En 1948 Shirley Jackson publicó un breve relato titulado “El sorteo”. La trama se desarrolla en una villa rural donde la población se reúne para celebrar un ritual en torno a un sorteo, para promover la prosperidad al fin de la cosecha. Pero no es sino hasta el desenlace de la historia que el lector se da cuenta que lo que se sorteaba era la víctima de un sacrificio humano; finalmente la “suerte” recae sobre una mujer de la comunidad que es apedreada hasta la muerte por todos sus vecinos, entre los cuales se encuentra su propio hijo de cuatro años.

Cuando este relato se publicó por primera vez, se desató una tormenta de cartas airadas protestando. La idea de un ritual semejante era escandalosa y repugnante.
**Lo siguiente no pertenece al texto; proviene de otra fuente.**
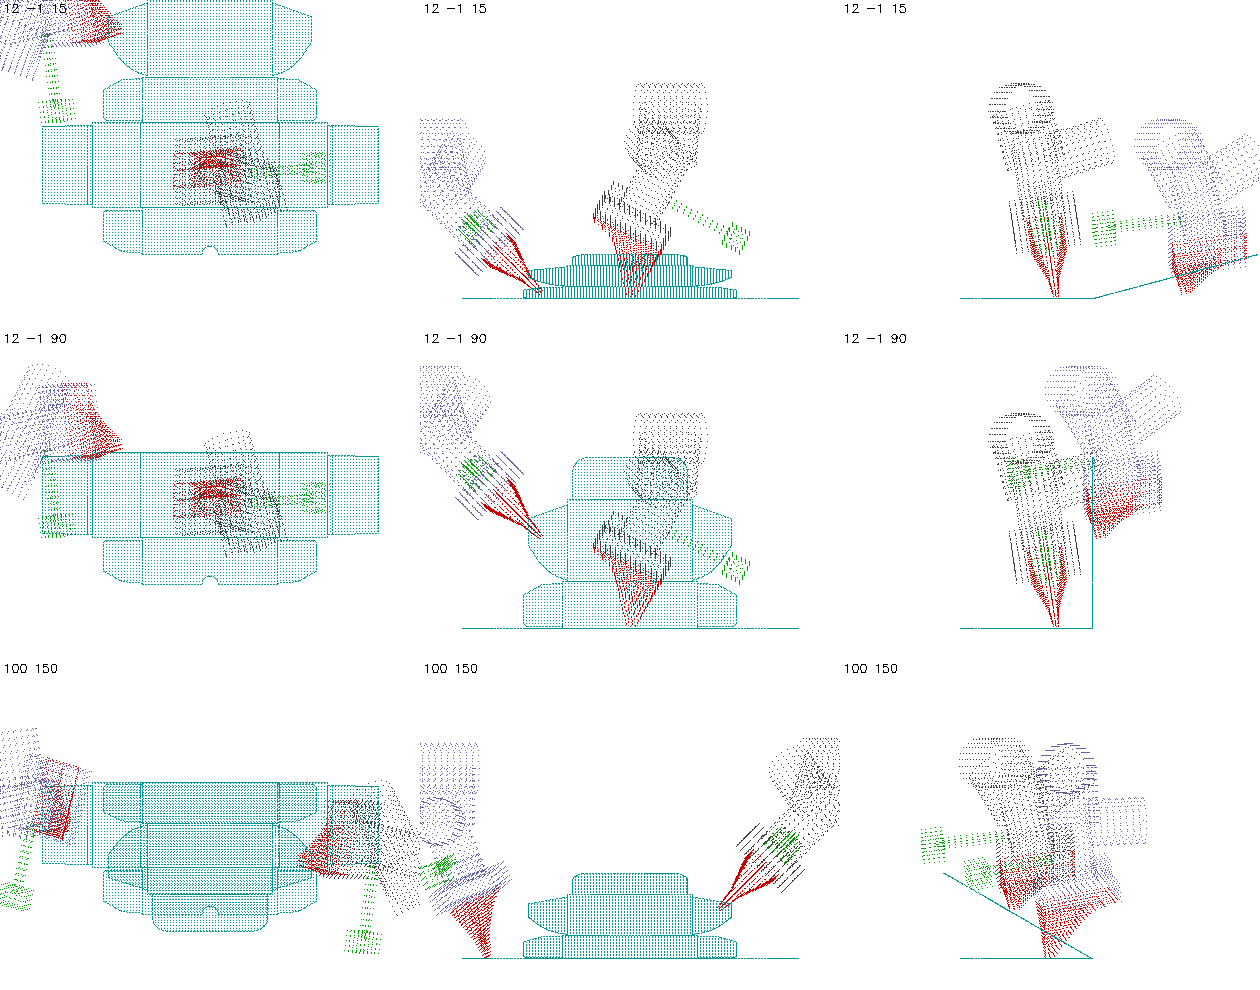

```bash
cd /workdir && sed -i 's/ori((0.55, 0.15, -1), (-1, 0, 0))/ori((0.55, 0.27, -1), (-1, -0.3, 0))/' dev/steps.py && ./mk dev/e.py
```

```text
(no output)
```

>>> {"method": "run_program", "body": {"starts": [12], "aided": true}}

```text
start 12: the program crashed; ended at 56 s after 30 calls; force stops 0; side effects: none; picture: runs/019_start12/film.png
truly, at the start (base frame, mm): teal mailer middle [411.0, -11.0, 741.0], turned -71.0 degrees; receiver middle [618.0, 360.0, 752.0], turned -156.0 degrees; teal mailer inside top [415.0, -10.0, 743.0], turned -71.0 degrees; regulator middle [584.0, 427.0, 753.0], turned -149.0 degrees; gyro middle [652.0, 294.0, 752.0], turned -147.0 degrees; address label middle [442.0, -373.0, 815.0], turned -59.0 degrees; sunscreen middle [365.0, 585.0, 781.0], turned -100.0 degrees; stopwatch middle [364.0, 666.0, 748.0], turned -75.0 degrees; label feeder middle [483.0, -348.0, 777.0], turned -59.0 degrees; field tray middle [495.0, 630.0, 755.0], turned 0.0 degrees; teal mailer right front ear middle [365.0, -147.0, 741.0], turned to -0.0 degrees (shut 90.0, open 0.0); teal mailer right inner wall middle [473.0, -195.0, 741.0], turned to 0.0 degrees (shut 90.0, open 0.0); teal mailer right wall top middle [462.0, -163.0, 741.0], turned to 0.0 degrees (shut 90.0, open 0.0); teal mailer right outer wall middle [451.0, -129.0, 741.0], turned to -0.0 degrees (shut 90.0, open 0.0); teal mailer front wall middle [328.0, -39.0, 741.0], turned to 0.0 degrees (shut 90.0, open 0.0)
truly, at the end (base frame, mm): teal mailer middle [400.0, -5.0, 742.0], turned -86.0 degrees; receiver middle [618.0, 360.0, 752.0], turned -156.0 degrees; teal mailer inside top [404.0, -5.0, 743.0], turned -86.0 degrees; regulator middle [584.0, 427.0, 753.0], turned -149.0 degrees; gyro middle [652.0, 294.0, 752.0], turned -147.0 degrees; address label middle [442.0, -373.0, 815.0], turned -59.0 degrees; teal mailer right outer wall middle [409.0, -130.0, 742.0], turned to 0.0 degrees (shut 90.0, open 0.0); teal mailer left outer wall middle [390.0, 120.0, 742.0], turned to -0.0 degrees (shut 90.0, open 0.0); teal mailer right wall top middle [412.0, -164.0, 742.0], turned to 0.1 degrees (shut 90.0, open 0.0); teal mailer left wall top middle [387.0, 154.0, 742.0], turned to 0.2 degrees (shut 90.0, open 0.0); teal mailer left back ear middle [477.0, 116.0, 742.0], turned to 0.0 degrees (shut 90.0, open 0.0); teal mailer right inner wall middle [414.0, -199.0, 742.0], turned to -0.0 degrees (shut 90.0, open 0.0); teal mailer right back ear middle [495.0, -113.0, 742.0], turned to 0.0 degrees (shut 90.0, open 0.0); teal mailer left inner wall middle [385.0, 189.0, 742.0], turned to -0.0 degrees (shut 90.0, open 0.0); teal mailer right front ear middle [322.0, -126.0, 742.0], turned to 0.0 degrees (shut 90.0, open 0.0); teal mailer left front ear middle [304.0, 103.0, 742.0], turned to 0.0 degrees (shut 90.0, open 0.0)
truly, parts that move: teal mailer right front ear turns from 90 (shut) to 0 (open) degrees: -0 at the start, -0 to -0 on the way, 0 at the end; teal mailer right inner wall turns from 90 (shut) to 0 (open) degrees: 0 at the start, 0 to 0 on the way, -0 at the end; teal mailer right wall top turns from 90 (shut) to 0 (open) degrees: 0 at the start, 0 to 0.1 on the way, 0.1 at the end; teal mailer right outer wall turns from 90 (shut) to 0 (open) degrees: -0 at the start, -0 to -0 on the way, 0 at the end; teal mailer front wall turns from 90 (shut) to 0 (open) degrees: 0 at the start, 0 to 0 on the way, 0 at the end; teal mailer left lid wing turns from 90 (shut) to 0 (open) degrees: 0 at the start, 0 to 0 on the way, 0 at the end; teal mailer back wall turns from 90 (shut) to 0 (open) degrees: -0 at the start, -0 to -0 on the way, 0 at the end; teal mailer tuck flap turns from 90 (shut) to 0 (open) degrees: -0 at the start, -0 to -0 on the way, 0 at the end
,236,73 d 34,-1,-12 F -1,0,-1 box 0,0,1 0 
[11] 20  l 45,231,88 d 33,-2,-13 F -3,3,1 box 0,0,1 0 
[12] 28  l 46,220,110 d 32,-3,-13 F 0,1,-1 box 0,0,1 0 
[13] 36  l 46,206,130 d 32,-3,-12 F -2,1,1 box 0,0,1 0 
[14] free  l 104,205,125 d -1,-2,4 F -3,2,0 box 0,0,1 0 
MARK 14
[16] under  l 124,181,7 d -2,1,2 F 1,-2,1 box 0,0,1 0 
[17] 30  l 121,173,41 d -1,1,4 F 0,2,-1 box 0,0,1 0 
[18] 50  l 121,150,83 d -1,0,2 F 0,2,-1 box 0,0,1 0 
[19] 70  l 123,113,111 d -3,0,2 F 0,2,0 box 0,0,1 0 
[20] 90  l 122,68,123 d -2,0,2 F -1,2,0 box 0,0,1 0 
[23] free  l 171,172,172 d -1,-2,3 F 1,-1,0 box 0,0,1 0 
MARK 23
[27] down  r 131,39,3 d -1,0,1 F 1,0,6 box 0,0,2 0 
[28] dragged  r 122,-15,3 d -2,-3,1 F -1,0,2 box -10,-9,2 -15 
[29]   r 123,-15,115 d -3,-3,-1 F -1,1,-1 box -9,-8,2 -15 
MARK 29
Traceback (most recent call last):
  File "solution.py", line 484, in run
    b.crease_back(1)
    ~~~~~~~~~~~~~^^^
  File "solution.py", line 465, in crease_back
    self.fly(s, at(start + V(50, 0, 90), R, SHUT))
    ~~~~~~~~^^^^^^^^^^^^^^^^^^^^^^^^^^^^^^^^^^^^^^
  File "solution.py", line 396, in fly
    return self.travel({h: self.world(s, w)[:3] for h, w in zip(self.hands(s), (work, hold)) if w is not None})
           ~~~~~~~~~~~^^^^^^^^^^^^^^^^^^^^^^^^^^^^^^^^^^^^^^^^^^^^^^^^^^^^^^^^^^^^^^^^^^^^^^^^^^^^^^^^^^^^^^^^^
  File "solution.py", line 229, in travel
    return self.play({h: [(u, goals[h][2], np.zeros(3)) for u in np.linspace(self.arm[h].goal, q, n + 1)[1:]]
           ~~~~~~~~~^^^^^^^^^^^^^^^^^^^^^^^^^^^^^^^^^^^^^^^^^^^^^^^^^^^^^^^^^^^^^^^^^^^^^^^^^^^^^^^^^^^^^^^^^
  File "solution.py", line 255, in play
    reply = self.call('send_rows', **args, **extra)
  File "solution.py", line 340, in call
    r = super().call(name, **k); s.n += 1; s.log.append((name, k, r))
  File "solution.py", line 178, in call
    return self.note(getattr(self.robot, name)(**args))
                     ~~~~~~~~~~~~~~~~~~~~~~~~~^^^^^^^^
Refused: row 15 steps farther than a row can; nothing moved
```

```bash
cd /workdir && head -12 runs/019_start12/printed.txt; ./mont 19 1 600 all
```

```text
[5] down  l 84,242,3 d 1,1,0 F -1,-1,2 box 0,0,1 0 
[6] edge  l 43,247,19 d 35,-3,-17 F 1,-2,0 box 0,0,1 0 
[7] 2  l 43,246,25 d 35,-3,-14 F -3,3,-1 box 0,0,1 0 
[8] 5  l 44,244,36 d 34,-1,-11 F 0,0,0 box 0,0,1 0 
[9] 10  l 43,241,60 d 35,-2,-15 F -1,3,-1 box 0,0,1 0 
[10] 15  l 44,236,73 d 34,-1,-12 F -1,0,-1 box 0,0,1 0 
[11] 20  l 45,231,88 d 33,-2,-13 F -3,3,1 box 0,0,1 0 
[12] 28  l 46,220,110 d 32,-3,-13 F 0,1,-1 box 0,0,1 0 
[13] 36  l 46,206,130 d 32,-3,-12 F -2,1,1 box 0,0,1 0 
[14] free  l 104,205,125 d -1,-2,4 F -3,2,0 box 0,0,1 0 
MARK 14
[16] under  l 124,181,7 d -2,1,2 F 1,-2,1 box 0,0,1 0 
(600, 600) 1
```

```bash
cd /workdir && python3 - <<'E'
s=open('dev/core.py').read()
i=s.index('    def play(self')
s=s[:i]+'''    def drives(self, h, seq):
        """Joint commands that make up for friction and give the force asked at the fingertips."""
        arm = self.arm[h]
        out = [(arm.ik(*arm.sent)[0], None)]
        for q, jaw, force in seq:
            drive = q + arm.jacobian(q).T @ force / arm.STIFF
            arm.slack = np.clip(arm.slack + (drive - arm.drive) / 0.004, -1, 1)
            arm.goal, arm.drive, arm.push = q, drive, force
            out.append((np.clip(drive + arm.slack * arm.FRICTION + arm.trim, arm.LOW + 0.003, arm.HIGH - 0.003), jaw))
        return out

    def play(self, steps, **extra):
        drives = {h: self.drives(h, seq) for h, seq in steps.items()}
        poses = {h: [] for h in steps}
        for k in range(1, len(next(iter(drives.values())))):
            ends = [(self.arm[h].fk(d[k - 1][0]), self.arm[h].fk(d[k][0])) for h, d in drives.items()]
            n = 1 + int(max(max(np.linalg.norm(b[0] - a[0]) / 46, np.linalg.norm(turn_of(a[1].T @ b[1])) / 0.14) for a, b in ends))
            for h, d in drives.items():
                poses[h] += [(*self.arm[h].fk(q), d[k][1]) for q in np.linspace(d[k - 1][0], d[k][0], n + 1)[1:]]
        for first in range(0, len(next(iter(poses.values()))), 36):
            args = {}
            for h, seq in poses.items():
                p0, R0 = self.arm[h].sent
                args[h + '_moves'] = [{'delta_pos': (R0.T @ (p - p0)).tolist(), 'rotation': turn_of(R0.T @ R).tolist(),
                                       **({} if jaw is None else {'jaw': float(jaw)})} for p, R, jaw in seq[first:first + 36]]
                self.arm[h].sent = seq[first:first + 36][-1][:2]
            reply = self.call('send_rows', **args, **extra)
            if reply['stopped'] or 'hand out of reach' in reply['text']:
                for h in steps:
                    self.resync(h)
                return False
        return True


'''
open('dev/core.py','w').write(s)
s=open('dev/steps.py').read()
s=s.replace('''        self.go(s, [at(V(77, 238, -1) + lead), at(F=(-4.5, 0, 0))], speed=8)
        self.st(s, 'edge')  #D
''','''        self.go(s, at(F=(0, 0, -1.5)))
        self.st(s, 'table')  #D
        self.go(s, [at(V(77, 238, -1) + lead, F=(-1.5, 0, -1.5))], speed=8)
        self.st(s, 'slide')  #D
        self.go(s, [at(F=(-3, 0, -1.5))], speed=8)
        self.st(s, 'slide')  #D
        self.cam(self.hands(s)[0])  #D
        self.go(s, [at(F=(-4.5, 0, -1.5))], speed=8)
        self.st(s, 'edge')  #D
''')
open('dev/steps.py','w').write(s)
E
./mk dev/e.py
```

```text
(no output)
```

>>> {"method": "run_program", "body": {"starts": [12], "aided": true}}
Desde entonces esta historia ha sido analizada y comentada en innumerables clases de educación secundaria, y siempre había provocado una fuerte reacción moral en contra. Sin embargo, en la década de los 90, una profesora de literatura creativa  del Pasadena City College, llamada Kay Haugaard, cuenta que una noche se topó con una clase que no mostró ninguna reacción moral luego de leer el cuento.

“Un final fantástico” – comentó una mujer. “Es buenísimo, grandioso” – dijo otra. “Lo hicieron y ya está, como era su costumbre” – dijo otro más en defensa de la historia. Cuando Haugaard expresó su postura moral de forma enérgica, una enfermera de unos cincuenta años dijo: “Yo enseño un curso sobre comprensión multicultural para el personal de nuestro hospital, y si esto es una parte de la cultura de una persona… se nos enseña a no juzgar.” En aras de la tolerancia multicultural, esta enfermera había perdido la capacidad de condenar una evidente atrocidad.

“Me quedé pasmada” – comentó Haugaard: “Esa estudiante era la misma mujer que había escrito tan apasionadamente acerca de cómo salvar a las ballenas, de su preocupación por los bosques tropicales… y de cómo rescató y cuidó solícitamente a un perro extraviado”. Ninguno de los veinte estudiantes protestó en contra de los sacrificios humanos.

Cuando una sociedad decide navegar por el océano del relativismo moral, lo que antes era impensable poco a poco se convierte en aceptable, hasta llegar a ser aplaudido por muchos; y ¡ay del que se rehúse navegar por esas aguas! Tomemos el tema del aborto como ejemplo. Todo el que defiende la vida desde la concepción se arriesga a ser tildado de estrecho de mente, en el mejor de los casos, y de fariseo hipócrita, en el peor. Defender, en cambio, las ballenas, los bosques tropicales o rescatar un perro extraviado es considerado como algo heróico. Irónicamente, muchos de los que hoy defienden a capa y espada ese relativismo moral, luego pegan el grito al cielo al resultar escogidos en el sorteo de la barbarie. Cuando la vida de un bebé pierde valor, toda vida comienza a ser desvalorizada. Como decía el poeta inglés John Donne: “Ninguna persona es una isla; la muerte de cualquiera me afecta, porque me encuentro unido a toda la humanidad; por eso, nunca preguntes por quién doblan las campanas; doblan por ti.”